Hace mucho frío y como no tenía más nada que
hacer, ni ganas de salir a hacer ejercicios para perder las libras adquiridas
tras semanas intensamente familiares, me senté a terminar de leer la novela de
Rafah Acevedo, Flor de Ciruelo y el Viento,
que me trajo mi hermanita cuando vino a visitarme, disfrazada de regalo
sorpresa, a pesar de que yo le había ya hecho el pedido. Pues, sí, después de
un plato de arroz con habichuelas, y un café, y todavía con frío, y la novia
ocupada en sus cuestiones coloniales, la terminé. Quise escribir una reseña,
pero en realidad me parece que la de Rubén Ríos Ávila, “Humor de amor perdido”

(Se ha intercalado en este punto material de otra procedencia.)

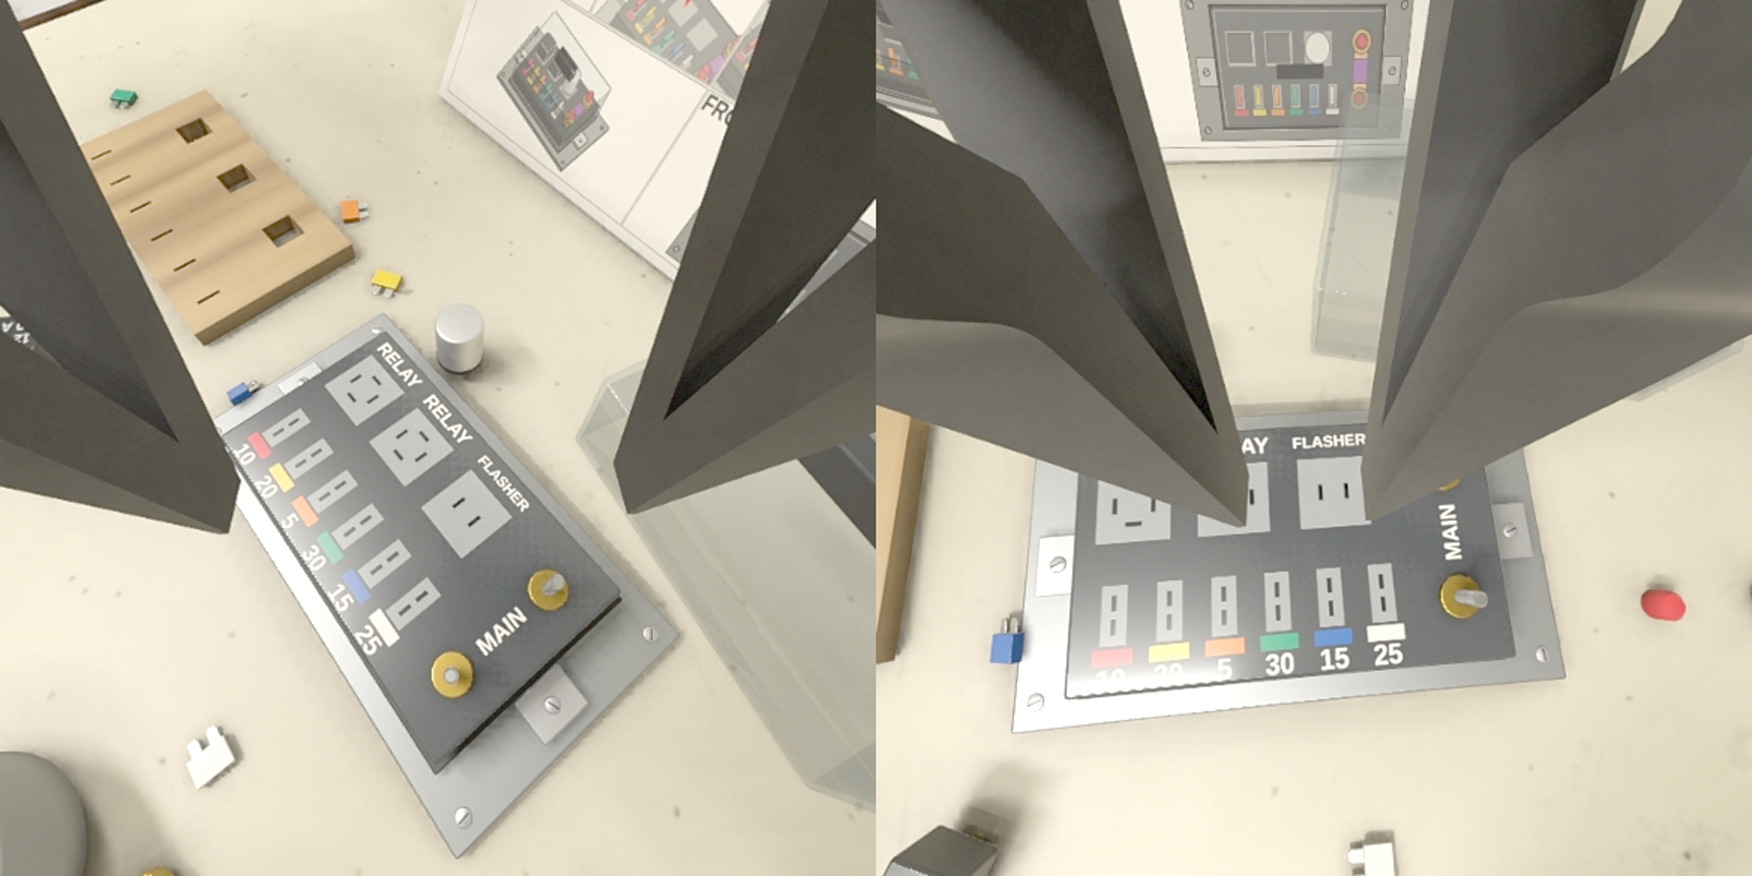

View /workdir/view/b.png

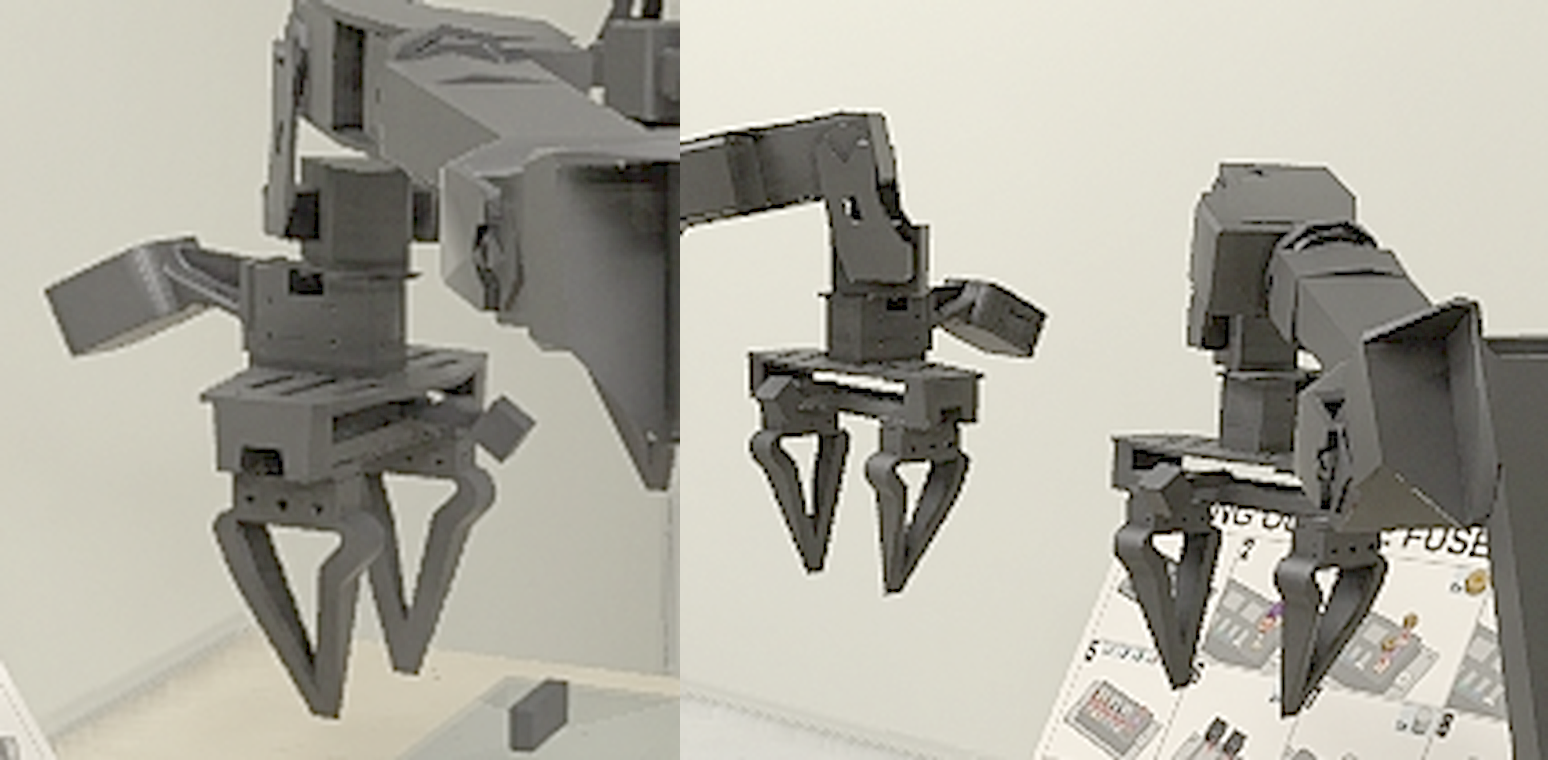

le da a los principales clavos y a algunos más. Cuando la cerré me acordé que éste,
en su reseña, recuerda una anécdota de Beatriz Sarlo en la que se contraponen
Borges y Arlt, como una pareja de contrarios (aunque para mí son más como dos
caras de dos pesetas distintas que de casualidad comparten un mismo bolsillo
apretado en un mahón gastado), y recurre a mezclarlas, confundirlas, para así
describir al narrador de la novela. Esta imagen me parece capturar la esencia
del libro, que al fin es un libro de dobles arrebatados (Reloj y Li Yu, el
Emperador Young y el General de los Comedores de Peces, la lectura china y la
lectura tropical y la lectura china tropical, etcétera, etcétera, y etcétera). Digo arrebatados tanto en su sentido diccionarístico (precipitado, impetuoso, inconsiderado, violento, ruborizado), como en su sentido mafutero, porque a veces me reía, o porque a veces detenía la lectura y pronunciaba algo que aparentaba ser chino para descubrirme diciendo coca cola, o mofongo; y porque a veces me encontraba haciendo la lectura exoticista, sintiendo que me leía alguna leyenda china, como salida de Dynasty Warriors, hasta que un footnote me recordaba alguna zanganería que el personaje editor piensa necesaria, o, que, de hecho, es supremamente necesaria. Vale la pena hacer la lectura, tan vertiginosa como la primera de Rafah, Exquisito Cadaver. Entonces, a modo de pasabocas, la cita de Rubén:
El narrador idiota de Acevedo es, siguiendo esta observación de Sarlo, como un Borges que despierta por la mañana convertido en Roberto Arlt, pero que, en vez de preocuparse por su metamorfosis, como la madre, el padre y la hermana de Gregorio Samsa, que no lo dejan tranquilo, se da a la tarea minuciosa de ocupar su nueva identidad, tratando, con los pocos recursos que su recién empobrecido vocabulario le permite, de seguir siendo uno de los escritores más cultos del mundo conocido. En este alucinado cruce de identidades literarias, el narrador erudito ha perdido la capacidad del control analógico y confunde la gimnasia con la magnesia. La escritura ideográfica de los caracteres chinos se convierte para Acevedo en una metáfora, en un espejo donde todo es capaz de reflejarse. Es difícil distinguir dónde empieza la filología y dónde termina la charlatanería en esta sarta interminable de foot notes, de notas literalmente al pie, podría incluso decirse, postradas, ante el poder de la letra.
Acevedo transita la fina y delicada cuerda del humor, sin redes. Para burlarse de la erudición hay que ser erudito. Para no tomarse la literatura en serio hay que haber leído como un demente. Y para escribir sobre la melancolía de la desmemoria hay que tener una memoria de elefante.